Horror Authors Share the Most Terrifying Narratives They've Ever Read

A Renowned Horror Author

The Summer People by Shirley Jackson

I encountered this tale long ago and it has haunted me ever since. The so-called “summer people” are a couple from the city, who occupy an identical off-grid lakeside house every summer. This time, instead of heading back to urban life, they decide to lengthen their vacation a few more weeks – something that seems to alarm each resident in the surrounding community. Everyone conveys an identical cryptic advice that no one has remained in the area after Labor Day. Nonetheless, the Allisons are resolved to stay, and that is the moment situations commence to grow more bizarre. The individual who delivers oil declines to provide to the couple. No one agrees to bring groceries to their home, and as they attempt to go to the village, the automobile fails to start. A storm gathers, the energy within the device fade, and when night comes, “the two old people huddled together inside their cabin and anticipated”. What are the Allisons anticipating? What do the residents understand? Every time I revisit Jackson’s unnerving and influential narrative, I remember that the best horror stems from the unspoken.

Mariana Enríquez

An Eerie Story by a noted author

In this short story a pair journey to a typical coastal village where church bells toll the whole time, a constant chiming that is irritating and unexplainable. The opening truly frightening episode takes place after dark, at the time they choose to go for a stroll and they are unable to locate the sea. Sand is present, there’s the smell of decaying seafood and salt, waves crash, but the sea appears spectral, or something else and more dreadful. It’s just deeply malevolent and each occasion I travel to a beach after dark I recall this story that destroyed the ocean after dark in my view – in a good way.
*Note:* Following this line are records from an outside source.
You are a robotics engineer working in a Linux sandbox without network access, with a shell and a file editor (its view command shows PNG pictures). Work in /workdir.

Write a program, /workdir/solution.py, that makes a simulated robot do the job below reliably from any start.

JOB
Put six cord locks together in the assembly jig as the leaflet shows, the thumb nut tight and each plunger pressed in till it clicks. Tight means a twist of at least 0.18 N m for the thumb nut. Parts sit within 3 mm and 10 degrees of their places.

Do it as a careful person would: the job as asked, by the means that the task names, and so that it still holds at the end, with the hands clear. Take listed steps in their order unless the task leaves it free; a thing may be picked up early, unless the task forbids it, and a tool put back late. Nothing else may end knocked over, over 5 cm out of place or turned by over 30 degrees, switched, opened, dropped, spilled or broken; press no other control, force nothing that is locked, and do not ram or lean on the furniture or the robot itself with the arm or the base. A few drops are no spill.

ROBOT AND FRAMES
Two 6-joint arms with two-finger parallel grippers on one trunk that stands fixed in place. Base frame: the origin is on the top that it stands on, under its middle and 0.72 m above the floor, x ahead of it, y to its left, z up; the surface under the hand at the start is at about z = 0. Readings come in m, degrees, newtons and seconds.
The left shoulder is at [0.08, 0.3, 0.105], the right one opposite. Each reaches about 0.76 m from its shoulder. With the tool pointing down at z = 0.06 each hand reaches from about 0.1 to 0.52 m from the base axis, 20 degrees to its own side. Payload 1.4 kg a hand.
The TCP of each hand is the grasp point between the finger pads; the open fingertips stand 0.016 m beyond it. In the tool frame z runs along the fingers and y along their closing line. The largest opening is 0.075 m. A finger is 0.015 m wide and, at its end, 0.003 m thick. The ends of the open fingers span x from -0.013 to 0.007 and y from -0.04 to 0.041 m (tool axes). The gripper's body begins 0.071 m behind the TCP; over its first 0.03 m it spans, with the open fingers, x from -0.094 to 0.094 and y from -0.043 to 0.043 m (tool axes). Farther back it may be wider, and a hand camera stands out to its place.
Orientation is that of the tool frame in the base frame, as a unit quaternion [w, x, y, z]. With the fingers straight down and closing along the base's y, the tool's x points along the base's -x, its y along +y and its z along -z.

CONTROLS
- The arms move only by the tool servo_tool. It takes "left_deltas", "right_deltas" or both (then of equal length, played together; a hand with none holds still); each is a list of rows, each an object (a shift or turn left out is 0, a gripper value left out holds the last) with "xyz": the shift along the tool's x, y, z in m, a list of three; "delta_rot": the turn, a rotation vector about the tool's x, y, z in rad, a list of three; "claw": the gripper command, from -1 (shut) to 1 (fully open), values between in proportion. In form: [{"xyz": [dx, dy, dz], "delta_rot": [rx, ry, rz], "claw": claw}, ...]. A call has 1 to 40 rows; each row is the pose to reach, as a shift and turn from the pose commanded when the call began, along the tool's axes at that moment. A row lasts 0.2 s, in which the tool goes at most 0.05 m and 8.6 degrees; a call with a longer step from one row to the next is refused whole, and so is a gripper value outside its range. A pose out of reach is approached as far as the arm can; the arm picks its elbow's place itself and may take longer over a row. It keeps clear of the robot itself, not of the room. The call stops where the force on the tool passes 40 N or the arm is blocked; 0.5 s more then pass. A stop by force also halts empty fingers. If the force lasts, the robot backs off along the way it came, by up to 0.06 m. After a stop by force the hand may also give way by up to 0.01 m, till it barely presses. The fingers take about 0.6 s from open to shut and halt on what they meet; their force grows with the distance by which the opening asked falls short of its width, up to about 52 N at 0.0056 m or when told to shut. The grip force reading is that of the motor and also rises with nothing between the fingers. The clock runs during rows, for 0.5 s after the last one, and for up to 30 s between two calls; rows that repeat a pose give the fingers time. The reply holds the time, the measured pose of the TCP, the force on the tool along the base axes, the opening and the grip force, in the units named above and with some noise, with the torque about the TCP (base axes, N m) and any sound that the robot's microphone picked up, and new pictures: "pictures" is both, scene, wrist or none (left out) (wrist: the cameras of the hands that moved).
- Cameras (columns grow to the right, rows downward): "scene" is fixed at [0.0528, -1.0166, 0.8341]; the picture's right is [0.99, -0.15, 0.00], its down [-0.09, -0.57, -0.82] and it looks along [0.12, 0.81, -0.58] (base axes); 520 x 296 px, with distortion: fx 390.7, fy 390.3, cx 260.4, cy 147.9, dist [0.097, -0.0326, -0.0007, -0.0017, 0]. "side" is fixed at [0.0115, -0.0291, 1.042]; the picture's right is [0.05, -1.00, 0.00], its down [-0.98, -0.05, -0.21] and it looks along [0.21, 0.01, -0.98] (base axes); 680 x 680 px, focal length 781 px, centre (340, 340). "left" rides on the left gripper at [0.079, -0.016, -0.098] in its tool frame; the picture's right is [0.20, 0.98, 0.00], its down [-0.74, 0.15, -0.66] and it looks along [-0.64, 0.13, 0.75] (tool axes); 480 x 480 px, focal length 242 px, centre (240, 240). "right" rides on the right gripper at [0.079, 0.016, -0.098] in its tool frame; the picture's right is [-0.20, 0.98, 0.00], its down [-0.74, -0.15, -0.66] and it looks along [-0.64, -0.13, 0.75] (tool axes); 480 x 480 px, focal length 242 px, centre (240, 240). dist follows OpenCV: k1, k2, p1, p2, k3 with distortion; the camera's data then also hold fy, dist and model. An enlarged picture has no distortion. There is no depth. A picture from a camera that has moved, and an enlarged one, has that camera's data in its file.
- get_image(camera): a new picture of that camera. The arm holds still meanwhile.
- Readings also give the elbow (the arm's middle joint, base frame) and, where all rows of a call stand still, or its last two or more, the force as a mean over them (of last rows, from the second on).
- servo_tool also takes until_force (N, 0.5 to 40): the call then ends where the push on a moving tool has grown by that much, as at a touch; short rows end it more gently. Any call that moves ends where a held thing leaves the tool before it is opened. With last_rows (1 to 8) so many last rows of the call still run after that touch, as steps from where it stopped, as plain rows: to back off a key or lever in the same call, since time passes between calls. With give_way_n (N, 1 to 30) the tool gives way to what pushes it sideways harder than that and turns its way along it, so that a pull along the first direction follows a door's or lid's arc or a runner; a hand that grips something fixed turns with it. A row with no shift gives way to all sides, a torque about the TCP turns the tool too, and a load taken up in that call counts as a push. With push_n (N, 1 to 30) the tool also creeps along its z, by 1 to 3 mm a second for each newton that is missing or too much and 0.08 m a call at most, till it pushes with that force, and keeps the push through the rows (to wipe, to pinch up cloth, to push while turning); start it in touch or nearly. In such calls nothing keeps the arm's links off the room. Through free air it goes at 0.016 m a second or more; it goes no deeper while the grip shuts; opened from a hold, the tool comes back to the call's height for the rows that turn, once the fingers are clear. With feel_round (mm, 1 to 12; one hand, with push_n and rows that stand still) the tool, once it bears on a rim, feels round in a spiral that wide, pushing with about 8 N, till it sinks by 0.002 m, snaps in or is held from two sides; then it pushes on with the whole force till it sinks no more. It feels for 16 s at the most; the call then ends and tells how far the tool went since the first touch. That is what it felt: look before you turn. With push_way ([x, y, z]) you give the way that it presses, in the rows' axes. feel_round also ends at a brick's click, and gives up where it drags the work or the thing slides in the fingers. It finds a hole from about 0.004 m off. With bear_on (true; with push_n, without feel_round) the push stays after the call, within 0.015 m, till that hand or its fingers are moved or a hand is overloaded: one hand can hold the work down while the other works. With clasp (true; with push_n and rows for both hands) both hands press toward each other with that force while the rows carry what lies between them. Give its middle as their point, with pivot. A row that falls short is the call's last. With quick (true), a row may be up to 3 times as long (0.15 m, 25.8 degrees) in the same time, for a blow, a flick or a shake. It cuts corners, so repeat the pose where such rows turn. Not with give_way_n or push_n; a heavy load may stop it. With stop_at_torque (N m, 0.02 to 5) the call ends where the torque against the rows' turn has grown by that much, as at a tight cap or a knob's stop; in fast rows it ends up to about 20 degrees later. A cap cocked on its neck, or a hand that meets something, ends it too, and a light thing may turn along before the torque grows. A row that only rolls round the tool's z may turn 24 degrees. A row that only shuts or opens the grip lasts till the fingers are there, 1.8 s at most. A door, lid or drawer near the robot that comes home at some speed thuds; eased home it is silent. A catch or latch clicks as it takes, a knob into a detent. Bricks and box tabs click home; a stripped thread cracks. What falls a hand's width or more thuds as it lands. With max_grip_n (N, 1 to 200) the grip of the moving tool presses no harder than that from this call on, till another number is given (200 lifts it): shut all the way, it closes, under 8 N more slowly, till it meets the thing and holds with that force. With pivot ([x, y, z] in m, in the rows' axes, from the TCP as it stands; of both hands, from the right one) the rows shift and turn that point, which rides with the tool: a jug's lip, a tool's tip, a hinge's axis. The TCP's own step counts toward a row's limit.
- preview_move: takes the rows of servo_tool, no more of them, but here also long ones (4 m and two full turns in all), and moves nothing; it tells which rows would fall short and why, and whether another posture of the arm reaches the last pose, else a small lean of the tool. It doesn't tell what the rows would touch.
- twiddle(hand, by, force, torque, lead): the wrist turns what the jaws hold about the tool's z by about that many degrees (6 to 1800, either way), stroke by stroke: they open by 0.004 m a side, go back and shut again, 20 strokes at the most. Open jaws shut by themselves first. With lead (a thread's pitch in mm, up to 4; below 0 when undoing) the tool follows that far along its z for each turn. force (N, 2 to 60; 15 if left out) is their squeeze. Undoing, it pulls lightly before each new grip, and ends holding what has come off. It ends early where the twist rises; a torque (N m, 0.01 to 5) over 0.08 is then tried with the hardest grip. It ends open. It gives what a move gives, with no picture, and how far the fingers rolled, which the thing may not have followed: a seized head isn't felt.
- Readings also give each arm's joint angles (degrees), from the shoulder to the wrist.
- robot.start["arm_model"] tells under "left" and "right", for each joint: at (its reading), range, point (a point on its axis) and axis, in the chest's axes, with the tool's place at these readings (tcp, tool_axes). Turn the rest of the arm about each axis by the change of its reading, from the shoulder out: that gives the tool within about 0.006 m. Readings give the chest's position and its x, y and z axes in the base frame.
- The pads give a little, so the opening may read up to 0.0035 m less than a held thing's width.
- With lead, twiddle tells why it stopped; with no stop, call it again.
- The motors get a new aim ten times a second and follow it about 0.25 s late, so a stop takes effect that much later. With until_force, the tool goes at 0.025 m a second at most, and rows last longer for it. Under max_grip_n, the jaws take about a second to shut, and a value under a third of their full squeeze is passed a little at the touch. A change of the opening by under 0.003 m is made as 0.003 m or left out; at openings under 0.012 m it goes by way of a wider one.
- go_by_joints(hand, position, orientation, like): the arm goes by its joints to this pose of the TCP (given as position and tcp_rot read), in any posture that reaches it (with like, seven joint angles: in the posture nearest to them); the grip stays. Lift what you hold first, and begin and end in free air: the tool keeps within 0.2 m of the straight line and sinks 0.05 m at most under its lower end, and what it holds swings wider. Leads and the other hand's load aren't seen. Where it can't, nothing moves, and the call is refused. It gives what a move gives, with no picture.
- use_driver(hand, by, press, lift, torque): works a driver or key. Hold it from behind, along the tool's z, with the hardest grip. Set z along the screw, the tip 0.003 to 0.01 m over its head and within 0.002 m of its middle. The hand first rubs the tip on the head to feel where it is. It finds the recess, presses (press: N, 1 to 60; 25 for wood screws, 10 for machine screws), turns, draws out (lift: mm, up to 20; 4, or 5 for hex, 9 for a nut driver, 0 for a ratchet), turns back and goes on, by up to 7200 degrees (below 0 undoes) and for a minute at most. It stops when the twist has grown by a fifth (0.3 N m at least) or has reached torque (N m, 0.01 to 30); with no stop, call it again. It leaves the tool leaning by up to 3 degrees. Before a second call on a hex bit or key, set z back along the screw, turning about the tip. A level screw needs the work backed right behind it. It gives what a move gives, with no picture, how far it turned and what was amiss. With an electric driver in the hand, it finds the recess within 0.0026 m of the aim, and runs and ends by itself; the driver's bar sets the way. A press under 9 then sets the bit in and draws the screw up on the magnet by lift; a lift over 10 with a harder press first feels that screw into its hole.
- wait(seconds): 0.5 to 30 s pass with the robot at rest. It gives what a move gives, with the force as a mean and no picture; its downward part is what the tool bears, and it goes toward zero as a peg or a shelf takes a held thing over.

The newlyweds – the wife is youthful, the man is mature – return to the hotel and learn why the bells ring, through an extended episode of claustrophobia, macabre revelry and mortality and youth intersects with dance of death chaos. It is a disturbing meditation on desire and deterioration, a pair of individuals aging together as partners, the bond and brutality and tenderness within wedlock.

Not merely the most terrifying, but probably a top example of concise narratives available, and an individual preference. I read it en español, in the initial publication of this author’s works to be published locally a decade ago.

A Prominent Novelist

Zombie from Joyce Carol Oates

I read Zombie near the water in the French countryside recently. Even with the bright weather I sensed a chill over me. I also experienced the excitement of fascination. I was composing a new project, and I faced an obstacle. I didn’t know whether there existed an effective approach to craft certain terrifying elements the story includes. Reading Zombie, I saw that it could be done.

Published in 1995, the book is a bleak exploration into the thoughts of a young serial killer, the main character, modeled after an infamous individual, the criminal who killed and dismembered 17 young men and boys in Milwaukee between 1978 and 1991. Infamously, the killer was fixated with making a zombie sex slave who would stay with him and attempted numerous horrific efforts to achieve this.

The acts the story tells are terrible, but just as scary is the emotional authenticity. The protagonist’s dreadful, broken reality is plainly told with concise language, details omitted. You is plunged caught in his thoughts, obliged to observe ideas and deeds that appal. The foreignness of his psyche feels like a bodily jolt – or being stranded on a desolate planet. Starting this book feels different from reading than a full body experience. You are absorbed completely.

Daisy Johnson

White Is for Witching from a gifted writer

During my youth, I walked in my sleep and subsequently commenced suffering from bad dreams. At one point, the terror featured a dream in which I was trapped in a box and, when I woke up, I realized that I had torn off a part from the window, seeking to leave. That home was decaying; during heavy rain the ground floor corridor flooded, insect eggs dropped from above on to my parents’ bed, and at one time a sizeable vermin ascended the window coverings in that space.

When a friend gave me the story, I was no longer living in my childhood residence, but the story about the home located on the coastline seemed recognizable to myself, longing at that time. It is a novel featuring a possessed clamorous, sentimental building and a girl who consumes calcium from the cliffs. I cherished the story immensely and went back again and again to the story, always finding {something

Kyle Dougherty
Kyle Dougherty

Elara is a passionate writer and designer who shares insights on creativity and storytelling, drawing from years of experience in digital content.